彼は同時に微博で1200万人のフォロワーを持つ「大V」であり、1日80本あまり、多い日は数百本を発信することもあり、社会問題に関心を持ち、2011年、彼は微博で児童誘拐防止を呼び掛け、投資家、芸能人にも加わるよう働きかけるなど、世論を動かす大きな力を持っていた。
CCTVは9月15日、中央テレビ(CCTV)のニュース番組で留置場に入れられた薛が警察に対して反省の意を示すとともに、「大V」の責任を自覚し、ネットのデマに反対すると語るなど、明らかに薛を見せしめにした。
9月13日は、同じく著名企業家で人権活動家の王功権が逮捕された。1961年生まれの王は89年の天安門事件で半年拘束された後、数多くの情報技術(IT)企業を設立、投資。最近では公民権擁護の活動にも関わった
DWの報道によると、中国では1990年代後半から、「精英(エリート)連盟」という概念が生まれ、権力エリート、資本エリート、知識エリートが連盟を組み、「権力と金銭の取引」に加わるようになったが、王のように身ぎれいな資本家は珍しい存在だったという。
政治参加を厭わない企業家は薛蛮子に代表される「口は出すが手を出さない」言論で共産党を批判するタイプと、王功権のように「口も出すし手も出す」公民の権利擁護、教育の平等、役人の財産公開などを要求するタイプに分かれる。
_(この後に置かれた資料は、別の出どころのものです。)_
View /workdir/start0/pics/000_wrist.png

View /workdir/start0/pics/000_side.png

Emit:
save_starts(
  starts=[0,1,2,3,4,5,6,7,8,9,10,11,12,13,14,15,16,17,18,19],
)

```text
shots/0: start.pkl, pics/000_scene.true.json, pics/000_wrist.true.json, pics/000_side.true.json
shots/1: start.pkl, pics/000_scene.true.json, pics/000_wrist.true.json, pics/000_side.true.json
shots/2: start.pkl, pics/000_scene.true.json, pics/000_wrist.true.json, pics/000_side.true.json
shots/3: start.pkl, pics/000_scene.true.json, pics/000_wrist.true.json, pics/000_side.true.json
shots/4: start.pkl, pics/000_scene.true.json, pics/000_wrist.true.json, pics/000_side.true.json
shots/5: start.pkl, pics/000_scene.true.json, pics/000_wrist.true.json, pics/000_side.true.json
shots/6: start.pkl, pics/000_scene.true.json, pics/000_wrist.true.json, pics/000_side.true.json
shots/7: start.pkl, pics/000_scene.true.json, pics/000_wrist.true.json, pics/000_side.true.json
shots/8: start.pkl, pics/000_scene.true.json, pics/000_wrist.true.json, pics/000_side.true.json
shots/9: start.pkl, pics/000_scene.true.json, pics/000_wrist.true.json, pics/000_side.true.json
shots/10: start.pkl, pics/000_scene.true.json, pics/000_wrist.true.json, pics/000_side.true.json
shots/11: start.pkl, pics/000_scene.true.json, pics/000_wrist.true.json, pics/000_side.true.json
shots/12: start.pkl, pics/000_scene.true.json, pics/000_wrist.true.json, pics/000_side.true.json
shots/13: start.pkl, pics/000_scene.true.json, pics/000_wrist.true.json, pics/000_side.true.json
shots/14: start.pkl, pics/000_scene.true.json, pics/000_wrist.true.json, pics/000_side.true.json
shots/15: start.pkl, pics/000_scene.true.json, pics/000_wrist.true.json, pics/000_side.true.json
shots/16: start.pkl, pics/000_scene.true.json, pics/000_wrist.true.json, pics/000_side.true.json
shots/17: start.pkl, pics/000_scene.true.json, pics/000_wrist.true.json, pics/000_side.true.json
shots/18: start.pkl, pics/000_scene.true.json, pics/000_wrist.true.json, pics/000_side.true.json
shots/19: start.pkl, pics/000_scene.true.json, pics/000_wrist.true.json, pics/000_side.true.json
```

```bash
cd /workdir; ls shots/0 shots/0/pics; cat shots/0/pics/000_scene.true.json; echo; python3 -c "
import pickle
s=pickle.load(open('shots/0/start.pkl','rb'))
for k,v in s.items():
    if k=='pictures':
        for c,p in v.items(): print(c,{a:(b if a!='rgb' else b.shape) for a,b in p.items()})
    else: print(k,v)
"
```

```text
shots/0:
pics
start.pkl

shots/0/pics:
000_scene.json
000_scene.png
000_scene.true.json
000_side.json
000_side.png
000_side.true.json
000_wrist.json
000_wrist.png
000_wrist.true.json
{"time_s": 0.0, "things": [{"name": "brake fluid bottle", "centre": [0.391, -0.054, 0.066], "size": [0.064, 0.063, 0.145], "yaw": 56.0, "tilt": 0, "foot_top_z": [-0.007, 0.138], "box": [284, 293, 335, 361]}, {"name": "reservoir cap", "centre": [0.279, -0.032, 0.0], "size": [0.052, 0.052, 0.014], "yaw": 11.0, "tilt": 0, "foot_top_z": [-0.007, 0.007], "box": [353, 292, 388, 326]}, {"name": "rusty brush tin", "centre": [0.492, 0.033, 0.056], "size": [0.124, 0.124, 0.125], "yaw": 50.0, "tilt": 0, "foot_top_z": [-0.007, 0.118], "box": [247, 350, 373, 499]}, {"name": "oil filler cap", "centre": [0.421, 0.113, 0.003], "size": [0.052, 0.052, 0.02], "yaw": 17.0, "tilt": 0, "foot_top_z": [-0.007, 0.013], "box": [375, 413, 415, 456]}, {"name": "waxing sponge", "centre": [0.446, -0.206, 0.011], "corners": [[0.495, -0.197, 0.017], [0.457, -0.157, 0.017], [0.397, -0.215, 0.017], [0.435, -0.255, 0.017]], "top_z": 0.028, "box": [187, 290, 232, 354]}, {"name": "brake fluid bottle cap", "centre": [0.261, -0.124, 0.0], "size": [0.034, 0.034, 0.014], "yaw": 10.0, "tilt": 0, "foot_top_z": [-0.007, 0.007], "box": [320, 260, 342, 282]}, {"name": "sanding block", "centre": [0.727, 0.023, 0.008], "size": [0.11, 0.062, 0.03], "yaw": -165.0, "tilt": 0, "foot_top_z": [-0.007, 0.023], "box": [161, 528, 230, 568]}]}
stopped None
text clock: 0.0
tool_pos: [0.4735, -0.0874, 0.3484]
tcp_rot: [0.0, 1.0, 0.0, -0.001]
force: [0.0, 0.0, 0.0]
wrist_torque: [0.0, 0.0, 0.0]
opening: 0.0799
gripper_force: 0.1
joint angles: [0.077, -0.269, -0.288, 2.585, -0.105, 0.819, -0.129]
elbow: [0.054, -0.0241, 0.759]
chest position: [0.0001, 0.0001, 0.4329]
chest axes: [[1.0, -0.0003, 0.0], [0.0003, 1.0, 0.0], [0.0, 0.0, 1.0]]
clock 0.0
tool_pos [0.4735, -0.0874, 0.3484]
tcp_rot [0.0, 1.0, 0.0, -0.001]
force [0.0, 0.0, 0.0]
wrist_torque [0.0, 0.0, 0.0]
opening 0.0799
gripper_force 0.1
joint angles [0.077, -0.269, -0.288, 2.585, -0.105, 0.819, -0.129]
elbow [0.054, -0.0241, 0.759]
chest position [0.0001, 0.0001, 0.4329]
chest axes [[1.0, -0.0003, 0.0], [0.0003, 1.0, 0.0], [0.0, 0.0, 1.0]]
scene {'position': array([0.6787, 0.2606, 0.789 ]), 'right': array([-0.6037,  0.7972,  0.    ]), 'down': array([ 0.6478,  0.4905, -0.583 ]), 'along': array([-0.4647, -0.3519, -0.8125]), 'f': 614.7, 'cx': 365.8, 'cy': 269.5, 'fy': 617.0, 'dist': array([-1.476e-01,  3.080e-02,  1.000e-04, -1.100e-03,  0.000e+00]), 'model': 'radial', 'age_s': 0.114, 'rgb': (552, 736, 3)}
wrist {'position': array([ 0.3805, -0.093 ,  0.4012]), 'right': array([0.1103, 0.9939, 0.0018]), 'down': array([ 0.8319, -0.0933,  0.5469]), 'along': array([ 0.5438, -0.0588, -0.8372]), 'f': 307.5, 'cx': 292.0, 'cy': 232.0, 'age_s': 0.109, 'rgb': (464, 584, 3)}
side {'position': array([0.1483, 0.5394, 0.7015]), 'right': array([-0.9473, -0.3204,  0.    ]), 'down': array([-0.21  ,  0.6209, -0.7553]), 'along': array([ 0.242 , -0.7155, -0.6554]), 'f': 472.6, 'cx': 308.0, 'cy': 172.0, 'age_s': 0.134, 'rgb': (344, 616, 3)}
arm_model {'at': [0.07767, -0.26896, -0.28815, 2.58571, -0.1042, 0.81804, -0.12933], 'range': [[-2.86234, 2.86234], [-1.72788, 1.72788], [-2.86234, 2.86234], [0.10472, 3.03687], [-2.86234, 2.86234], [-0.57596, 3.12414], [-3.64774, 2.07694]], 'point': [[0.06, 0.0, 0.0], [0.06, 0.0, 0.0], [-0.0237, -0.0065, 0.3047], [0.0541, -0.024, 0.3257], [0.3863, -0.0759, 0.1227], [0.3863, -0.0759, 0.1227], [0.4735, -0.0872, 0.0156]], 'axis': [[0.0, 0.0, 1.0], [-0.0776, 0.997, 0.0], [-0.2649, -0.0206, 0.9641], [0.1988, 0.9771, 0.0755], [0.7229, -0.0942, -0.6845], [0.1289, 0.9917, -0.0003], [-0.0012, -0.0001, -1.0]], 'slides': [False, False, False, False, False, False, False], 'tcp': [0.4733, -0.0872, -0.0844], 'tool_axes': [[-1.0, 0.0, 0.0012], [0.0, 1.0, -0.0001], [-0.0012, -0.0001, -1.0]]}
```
だが当局が2人を逮捕したことは、両者ともに当局から最も危険な「反動知識人」とみなされていることを示している。つまり経済界で成功し、社会に広い影響力を持つ人と、金があり、公民権利擁護に活動資金を提供できる人だ。
DWは「中国経済は厳しい試練に直面しており、経済を活性化することが、新指導者の急務であり、民間企業の参加は不可欠だ。ところが一方で民間企業家を乱暴に弾圧すれば、企業家の信頼を失い資金は海外へと逃避、中国経済に深刻な結果をもたらすだろう。当局が公民社会に剣を振るうのは、民営企業家の離反を招く行き詰まりの道だ」と批判した。
民主派の知識人らに更に大きな衝撃を与えたのが、前述の「デマ、中傷の転載も犯罪」として16歳の少年が逮捕された事件だ。報道によると、甘粛省天水市張家川県在住の中学生が地元で起きた殺人事件で「デマ」を書き込んだとして逮捕された。
「習近平は何を考えているのか」滞在先の東京でこのニュースをネットで知った改革派の知識人は筆者に憤慨するように語った。「李克強ら彼の周辺も決してこういう乱暴な取り締まりには賛成しないだろう」。彼は習近平の真意を測りかねているようだった。
だがこの事件はその後以外な方向に展開、少年を逮捕した地元公安局長の汚職がネットで次々と明るみとなり、局長は罷免された。
多維報道によると、この「張家川事件」が大きな転換点となった。行き過ぎた言論統制への批判がネットで広がり、これを受け政府は「南方都市報」「京華時報」など開明的とされるメディアを通じて世論誘導を図った。なお、この多維記事の見出しに出てくる「歪嘴和尚(口が歪んだ和尚)」とは、「中央や上部の政策を歪曲して不正を働く幹部・役人」の意という。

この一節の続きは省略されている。